Real estate, as an asset class, will continue to underperform due to slow down in demand off take, especially at current valuations. This is likely to reduce access to free cash flows towards hotel development for traditional real estate companies. Also, in the near term, high inflation, cost of debt servicing and liquidity dynamics are expected to make access to debt-based instruments unattractive for most industry players. Post 2009, investments through dedicated hotel funds and private equity placements have been rather selective. In the changed market scenario, many global funds are re-evaluating their real estate portfolio strategy for emerging markets and India is no exception to this trend. Lastly, our research also indicates that fund commitments and dispositions already made in Special Purpose Vehicles (SPVs) are being temporarily suspended, as new hotel projects are taking longer to come to fruition.

Fragmentation in demand will get accentuated…

A new set of competitive pressures through correction in the demand-supply imbalance, as indicated earlier, will lead to improved choices for travelers and this will lead to fragmentation of demand. Sales and marketing management will require deployment of higher no: of resources and distribution costs are likely to go up. In a fragmented market environment, the rate adjustment factor will be comparatively lower for hotels with a mid market orientation and these hotels are expected to effectively capture demand from their primary feeder markets.

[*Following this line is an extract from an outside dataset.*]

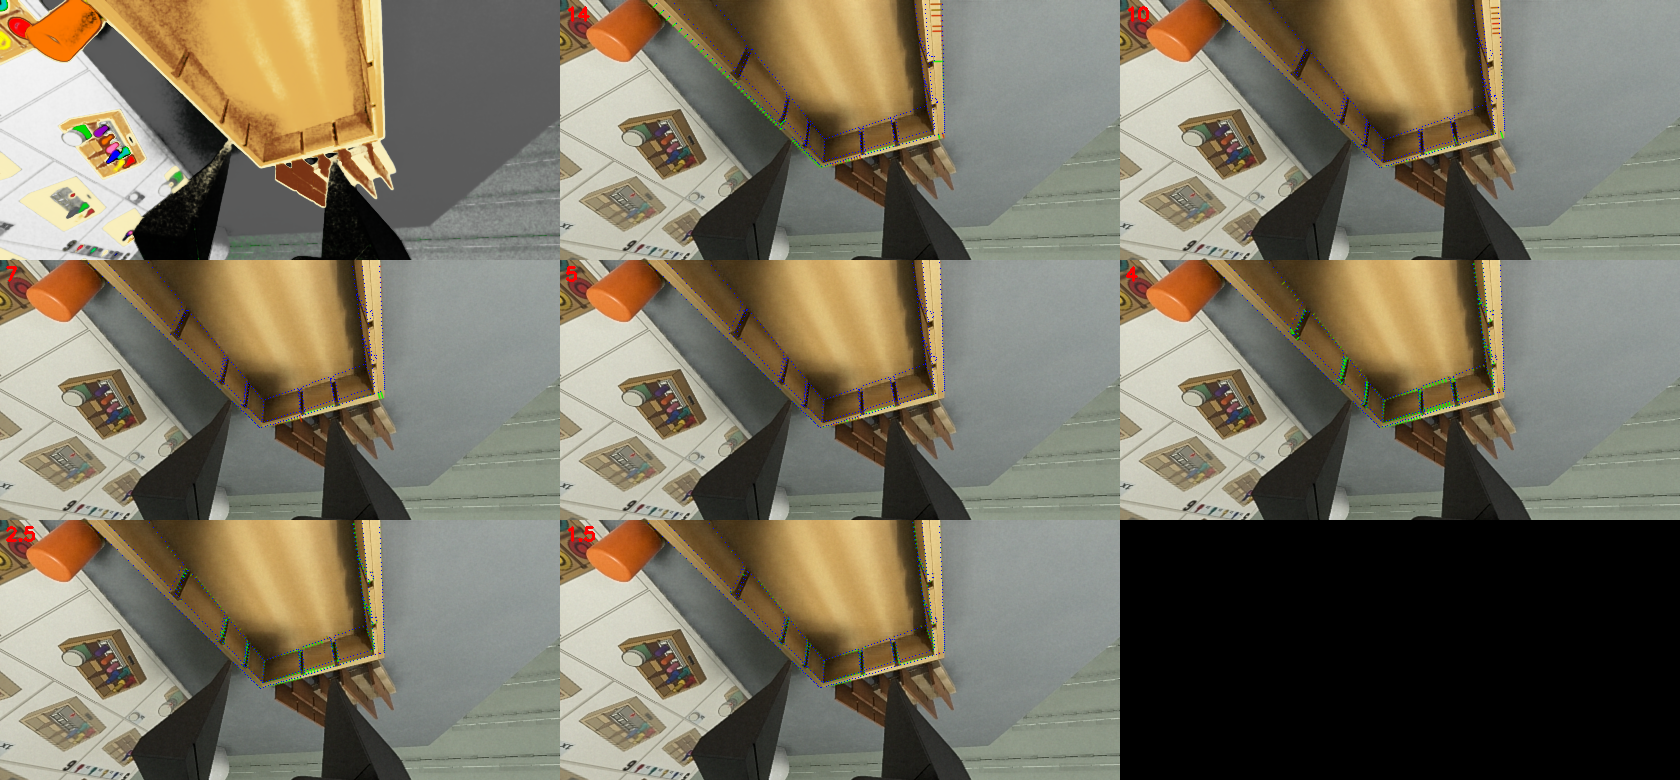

Rate adjustments coupled with fragmentation in demand will make effective demand capture challenging, especially for hotels with large inventories in micro markets with high supply of newer rooms.

The Big Four will continue to remain high…

Historically, improved revenue delivery and the demand supply imbalance lead to profit optimization, going forward profitability will be a function of internal cost management efficiencies and the capacity of the asset to convert a significant portion of its fixed cost to variable costs. Payroll, Input & Raw Material costs, POM Costs and Energy costs comprise approx. 80% of the fixed costs for a typical hotel and the big four are likely to go up in the short to mid-term.

Our Long Term View

The hotel industry in India exhibits cyclical performance every 8 to 9 years. There is strong industry sentiment that the worst days are behind us and with demand coming back, slowly but surely, the revenue performance and profitability margins will improve over the next 3 – 5 years. At Prognosis, we are of the opinion that going forward there will be a paradigm shift in the management of hotels. Profitability will be a driven by a combination of innovative and proactive management strategies as against demand-supply imbalances. The key factors highlighted above are likely to be responsible for positive tectonic shifts which will define the new paradigms in management of revenue performance and profitability management for the hospitality industry.